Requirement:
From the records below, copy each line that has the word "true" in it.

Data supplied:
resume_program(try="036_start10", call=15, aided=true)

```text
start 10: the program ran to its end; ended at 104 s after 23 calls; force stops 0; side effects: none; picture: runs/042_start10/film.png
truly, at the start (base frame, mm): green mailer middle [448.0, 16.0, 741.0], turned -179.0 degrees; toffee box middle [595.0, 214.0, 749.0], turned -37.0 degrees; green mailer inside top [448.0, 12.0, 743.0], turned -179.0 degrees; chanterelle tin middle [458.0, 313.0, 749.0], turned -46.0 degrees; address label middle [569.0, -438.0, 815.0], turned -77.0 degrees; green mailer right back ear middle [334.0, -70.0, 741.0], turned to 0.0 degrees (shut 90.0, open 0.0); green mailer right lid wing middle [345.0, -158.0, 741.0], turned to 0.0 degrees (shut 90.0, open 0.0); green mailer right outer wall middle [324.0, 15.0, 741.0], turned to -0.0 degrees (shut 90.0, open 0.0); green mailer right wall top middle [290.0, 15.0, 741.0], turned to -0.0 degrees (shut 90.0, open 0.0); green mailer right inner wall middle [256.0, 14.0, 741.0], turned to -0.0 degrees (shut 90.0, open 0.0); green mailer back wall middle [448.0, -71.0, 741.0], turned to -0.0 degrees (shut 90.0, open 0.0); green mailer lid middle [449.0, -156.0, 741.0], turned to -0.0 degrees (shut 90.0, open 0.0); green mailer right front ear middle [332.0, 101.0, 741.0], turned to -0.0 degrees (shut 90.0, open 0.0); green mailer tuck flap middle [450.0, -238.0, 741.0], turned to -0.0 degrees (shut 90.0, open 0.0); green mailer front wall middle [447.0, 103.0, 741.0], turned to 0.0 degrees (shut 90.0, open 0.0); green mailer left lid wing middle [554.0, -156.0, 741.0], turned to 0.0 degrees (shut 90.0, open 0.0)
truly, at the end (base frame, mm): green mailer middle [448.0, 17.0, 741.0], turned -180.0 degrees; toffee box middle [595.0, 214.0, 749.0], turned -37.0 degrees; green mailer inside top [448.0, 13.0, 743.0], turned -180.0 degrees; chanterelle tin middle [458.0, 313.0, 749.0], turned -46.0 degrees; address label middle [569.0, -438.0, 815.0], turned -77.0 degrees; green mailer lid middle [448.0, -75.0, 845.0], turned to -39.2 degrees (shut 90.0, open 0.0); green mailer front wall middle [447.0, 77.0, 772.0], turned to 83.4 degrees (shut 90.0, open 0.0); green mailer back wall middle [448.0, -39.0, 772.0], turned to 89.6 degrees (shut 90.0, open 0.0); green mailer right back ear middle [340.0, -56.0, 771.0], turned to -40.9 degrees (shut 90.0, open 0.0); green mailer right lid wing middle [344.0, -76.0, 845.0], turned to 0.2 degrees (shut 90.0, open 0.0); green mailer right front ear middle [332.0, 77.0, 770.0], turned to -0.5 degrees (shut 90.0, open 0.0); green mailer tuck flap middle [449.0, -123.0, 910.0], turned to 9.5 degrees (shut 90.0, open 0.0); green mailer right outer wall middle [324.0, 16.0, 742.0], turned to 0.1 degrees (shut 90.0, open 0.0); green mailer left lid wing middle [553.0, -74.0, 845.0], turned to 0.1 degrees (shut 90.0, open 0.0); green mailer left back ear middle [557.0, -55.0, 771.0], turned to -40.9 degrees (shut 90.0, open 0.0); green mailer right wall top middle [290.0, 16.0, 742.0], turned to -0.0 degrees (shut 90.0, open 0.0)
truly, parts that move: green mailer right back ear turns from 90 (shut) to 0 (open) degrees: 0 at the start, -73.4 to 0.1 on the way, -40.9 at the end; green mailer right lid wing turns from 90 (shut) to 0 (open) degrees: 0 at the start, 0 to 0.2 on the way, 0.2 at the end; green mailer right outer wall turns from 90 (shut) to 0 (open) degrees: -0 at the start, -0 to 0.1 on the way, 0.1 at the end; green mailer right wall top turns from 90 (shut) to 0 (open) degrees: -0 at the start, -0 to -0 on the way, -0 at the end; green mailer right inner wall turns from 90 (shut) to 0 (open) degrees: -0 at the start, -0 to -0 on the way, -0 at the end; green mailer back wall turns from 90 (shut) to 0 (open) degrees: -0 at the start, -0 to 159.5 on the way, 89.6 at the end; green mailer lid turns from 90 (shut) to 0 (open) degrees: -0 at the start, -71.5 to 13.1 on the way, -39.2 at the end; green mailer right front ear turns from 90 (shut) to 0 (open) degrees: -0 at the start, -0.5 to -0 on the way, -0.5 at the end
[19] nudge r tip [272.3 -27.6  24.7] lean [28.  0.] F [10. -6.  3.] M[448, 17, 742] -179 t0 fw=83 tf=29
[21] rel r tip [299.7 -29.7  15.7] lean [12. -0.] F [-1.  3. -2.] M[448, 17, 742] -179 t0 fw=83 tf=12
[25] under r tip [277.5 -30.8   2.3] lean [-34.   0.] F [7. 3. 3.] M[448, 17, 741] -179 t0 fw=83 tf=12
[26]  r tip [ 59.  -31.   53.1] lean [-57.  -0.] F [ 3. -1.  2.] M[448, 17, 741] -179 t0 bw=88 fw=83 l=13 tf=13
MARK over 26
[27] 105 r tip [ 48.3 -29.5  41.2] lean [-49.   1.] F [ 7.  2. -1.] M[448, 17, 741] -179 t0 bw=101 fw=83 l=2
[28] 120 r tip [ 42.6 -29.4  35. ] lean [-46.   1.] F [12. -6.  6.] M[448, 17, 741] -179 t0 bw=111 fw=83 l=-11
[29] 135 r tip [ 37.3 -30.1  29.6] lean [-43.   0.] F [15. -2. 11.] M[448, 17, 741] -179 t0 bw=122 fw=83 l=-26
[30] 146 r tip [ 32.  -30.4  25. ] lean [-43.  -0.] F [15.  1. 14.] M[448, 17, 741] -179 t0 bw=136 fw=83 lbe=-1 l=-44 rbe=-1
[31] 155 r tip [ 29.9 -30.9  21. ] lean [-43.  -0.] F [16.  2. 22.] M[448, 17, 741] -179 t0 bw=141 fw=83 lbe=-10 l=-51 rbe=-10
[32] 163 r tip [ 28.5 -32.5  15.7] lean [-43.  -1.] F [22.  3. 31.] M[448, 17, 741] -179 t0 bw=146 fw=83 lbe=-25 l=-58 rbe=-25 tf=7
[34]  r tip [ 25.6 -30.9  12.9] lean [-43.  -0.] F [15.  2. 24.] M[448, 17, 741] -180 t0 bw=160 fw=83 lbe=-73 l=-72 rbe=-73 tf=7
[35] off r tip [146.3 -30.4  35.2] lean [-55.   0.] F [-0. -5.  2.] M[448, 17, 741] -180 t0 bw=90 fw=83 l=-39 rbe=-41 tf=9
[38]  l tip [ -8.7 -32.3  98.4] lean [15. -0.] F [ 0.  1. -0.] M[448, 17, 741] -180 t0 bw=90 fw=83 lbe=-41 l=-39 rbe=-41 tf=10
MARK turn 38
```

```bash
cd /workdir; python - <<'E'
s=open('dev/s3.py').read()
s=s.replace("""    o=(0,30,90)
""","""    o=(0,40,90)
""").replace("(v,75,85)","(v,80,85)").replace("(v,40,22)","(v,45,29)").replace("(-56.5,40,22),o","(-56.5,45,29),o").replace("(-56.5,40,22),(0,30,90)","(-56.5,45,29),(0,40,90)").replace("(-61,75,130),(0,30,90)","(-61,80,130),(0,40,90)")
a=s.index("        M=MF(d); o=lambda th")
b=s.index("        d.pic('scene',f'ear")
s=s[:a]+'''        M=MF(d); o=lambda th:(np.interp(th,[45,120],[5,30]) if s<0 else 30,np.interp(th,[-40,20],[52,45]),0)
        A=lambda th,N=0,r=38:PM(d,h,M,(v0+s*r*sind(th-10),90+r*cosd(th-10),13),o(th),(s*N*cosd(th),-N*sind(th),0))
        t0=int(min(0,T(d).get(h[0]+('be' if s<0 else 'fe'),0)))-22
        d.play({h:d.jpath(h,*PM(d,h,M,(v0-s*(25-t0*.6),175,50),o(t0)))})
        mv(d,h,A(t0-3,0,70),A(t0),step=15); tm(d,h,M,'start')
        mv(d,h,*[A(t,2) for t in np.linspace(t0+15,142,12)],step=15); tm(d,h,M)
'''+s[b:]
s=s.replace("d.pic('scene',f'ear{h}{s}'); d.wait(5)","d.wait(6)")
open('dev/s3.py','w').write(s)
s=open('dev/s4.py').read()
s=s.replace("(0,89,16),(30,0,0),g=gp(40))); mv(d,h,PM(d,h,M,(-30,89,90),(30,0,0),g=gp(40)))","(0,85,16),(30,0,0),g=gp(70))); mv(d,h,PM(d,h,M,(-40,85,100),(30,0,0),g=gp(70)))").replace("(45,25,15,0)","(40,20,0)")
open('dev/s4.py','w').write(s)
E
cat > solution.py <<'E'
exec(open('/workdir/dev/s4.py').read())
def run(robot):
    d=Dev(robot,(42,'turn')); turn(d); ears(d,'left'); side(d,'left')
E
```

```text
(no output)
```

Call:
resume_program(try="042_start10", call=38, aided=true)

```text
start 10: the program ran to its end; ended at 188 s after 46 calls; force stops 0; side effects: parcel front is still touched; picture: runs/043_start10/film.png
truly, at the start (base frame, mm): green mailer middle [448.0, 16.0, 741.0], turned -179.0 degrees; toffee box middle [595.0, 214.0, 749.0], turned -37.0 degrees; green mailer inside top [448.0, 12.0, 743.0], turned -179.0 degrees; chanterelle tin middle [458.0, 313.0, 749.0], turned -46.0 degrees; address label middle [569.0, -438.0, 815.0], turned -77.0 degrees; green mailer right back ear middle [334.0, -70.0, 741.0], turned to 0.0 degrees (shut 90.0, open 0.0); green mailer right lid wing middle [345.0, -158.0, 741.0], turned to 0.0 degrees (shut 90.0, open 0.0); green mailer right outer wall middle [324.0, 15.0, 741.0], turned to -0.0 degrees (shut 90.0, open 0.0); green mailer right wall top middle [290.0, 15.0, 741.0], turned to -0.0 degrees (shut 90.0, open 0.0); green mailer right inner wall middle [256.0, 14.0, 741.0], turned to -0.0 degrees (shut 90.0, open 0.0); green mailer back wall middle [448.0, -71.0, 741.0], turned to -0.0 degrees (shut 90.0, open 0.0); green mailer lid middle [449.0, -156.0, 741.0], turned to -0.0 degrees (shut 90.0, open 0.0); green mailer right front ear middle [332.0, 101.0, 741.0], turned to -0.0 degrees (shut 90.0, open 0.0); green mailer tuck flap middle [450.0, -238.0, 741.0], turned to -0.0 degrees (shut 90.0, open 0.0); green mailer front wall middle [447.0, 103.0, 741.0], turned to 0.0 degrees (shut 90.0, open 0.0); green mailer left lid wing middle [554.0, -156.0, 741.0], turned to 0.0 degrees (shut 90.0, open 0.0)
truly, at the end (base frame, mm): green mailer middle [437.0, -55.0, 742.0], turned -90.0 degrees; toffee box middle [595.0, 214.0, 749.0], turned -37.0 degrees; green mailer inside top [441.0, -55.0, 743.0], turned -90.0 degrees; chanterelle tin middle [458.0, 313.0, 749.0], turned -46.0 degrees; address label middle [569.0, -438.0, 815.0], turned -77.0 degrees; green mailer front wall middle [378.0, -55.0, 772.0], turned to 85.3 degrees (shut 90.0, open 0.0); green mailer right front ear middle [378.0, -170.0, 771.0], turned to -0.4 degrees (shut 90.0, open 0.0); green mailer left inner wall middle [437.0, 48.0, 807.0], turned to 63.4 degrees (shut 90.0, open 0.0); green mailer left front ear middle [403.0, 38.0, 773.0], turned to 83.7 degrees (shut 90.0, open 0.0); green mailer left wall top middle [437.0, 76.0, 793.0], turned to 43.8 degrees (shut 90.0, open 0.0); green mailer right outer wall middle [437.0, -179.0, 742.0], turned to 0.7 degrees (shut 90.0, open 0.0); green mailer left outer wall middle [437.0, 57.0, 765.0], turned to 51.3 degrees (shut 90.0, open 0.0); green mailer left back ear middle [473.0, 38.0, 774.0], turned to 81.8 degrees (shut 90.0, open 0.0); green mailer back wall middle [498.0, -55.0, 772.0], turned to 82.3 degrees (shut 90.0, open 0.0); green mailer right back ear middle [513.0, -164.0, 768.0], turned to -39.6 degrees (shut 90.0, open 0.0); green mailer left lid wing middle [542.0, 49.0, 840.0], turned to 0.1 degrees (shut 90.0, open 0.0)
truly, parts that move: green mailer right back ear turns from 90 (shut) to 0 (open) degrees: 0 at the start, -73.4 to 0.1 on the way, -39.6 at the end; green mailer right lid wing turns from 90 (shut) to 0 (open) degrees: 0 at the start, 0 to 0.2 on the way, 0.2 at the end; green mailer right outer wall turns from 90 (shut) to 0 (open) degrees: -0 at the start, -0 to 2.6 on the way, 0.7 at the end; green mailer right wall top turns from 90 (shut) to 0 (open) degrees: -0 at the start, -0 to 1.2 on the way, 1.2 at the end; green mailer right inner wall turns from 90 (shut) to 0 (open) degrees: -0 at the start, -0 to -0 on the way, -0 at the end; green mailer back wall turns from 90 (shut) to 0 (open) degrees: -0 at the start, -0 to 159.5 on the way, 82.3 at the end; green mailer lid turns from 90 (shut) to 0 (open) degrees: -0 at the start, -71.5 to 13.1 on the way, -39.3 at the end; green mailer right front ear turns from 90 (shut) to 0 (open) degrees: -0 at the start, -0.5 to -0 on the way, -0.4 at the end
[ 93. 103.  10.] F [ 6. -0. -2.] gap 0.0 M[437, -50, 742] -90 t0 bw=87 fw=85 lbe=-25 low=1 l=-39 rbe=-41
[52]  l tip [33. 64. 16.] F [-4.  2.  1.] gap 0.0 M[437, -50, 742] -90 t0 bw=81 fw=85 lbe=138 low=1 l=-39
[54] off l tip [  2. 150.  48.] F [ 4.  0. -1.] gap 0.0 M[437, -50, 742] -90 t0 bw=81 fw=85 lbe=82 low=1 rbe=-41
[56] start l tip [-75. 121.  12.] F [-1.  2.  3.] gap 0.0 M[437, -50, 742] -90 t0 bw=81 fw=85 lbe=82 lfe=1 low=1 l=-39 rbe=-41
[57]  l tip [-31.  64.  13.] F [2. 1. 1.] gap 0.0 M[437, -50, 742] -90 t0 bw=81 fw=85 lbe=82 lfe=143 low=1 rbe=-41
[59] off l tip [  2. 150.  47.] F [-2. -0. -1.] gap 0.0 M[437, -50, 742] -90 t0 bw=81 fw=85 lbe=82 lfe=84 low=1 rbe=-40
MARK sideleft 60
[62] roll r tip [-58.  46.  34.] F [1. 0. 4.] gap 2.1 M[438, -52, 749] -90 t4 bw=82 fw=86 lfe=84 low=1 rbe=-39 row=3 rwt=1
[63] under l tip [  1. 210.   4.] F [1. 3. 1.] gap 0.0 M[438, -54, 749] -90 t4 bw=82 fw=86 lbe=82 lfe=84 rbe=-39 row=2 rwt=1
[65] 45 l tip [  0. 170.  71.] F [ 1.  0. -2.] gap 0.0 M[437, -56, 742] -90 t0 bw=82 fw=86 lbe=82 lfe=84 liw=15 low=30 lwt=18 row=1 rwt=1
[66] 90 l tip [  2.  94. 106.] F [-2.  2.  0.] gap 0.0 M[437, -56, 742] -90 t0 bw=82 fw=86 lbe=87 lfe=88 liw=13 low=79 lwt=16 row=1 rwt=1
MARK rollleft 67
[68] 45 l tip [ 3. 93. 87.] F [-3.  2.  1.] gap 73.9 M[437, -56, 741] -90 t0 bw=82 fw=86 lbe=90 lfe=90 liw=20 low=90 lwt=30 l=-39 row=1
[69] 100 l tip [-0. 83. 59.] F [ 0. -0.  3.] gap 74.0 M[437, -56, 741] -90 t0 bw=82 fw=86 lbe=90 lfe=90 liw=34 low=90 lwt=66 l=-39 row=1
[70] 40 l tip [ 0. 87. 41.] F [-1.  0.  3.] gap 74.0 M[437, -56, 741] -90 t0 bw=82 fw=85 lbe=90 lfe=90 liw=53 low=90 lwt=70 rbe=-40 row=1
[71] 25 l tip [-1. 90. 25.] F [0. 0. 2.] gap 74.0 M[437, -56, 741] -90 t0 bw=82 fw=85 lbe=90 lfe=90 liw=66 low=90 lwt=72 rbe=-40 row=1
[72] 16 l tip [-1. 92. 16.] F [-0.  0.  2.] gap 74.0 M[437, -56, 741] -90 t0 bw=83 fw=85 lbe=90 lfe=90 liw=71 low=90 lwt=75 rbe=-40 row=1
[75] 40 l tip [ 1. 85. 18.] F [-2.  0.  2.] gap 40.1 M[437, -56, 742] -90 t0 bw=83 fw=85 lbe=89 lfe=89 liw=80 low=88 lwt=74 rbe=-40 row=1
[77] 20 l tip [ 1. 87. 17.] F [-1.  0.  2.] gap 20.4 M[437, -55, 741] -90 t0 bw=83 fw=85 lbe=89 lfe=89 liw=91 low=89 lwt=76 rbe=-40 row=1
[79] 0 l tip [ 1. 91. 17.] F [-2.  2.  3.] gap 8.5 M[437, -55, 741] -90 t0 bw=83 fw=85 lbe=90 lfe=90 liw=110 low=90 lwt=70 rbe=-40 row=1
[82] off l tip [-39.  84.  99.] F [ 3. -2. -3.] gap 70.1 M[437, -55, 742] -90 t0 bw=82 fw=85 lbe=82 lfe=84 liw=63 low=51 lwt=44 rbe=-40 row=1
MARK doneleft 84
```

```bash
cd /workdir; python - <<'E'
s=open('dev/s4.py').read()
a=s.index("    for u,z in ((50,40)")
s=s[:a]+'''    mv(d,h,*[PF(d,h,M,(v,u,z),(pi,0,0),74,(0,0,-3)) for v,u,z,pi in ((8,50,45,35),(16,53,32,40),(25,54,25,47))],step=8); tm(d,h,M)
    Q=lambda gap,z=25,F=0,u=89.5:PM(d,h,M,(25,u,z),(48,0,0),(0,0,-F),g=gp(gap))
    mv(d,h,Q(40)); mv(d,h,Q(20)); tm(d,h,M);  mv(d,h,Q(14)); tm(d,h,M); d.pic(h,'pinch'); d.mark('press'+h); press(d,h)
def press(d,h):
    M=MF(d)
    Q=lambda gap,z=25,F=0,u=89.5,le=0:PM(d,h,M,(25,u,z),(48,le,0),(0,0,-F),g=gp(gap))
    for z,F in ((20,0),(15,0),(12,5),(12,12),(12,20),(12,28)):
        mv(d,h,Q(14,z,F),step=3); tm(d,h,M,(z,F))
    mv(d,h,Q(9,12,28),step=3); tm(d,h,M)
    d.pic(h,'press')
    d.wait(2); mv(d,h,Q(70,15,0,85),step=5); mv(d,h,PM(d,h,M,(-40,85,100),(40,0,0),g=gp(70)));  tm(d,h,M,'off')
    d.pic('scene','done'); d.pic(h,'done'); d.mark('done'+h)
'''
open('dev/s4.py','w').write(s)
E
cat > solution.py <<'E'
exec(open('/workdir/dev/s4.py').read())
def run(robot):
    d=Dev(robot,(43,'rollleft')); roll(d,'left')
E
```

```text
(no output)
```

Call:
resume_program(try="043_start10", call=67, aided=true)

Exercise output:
resume_program(try="036_start10", call=15, aided=true)
resume_program(try="042_start10", call=38, aided=true)
resume_program(try="043_start10", call=67, aided=true)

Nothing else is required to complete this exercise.